Losing all patience, Dagobert turned abruptly round, looked Morok full in the face, and said to him in a rough voice: "I don't know you: I don't wish to know you! Chain up your curb!" And he betook himself again to his washing.

"But we may make acquaintance. We can drink a glass of Rhine-wine together, and talk of our campaigns. I also have seen some service, I assure you; and that, perhaps, will induce you to be more civil."

The veins on the bald forehead of Dagobert swelled perceptibly; he saw in the look and accent of the man, who thus obstinately addressed him, something designedly provoking; still he contained himself.

"I ask you, why should you not drink a glass of wine with me—we could talk about France. I lived there a long time; it is a fine country; and when I meet Frenchmen abroad, I feel sociable—particularly when they know how to use the soap as well as you do. If I had a housewife I'd send her to your school."

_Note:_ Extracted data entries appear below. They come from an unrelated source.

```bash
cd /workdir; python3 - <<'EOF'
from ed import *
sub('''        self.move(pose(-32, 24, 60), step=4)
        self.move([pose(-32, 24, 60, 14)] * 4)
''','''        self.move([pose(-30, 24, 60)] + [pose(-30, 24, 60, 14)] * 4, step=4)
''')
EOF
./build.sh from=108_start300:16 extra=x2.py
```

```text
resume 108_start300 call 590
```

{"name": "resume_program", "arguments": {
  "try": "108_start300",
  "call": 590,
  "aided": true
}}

The sarcastic meaning was no longer disguised; impudence and bravado were legible in the Prophet's looks. Thinking that, with such an adversary, the dispute might become serious, Dagobert, who wished to avoid a quarrel at any price, carried off his tub to the other end of the porch, hoping thus to put an end to the scene which was a sore trial of his temper. A flash of joy lighted up the tawny eyes of the brute-tamer. The white circle, which surrounded the pupil seemed to dilate. He ran his crooked fingers two or three times through his yellow beard, in token of satisfaction; then he advanced slowly towards the soldier, accompanied by several idlers from the common-room.

Notwithstanding his coolness, Dagobert, amazed and incensed at the impudent pertinacity of the Prophet, was at first disposed to break the washing-board on his head; but, remembering the orphans, he thought better of it.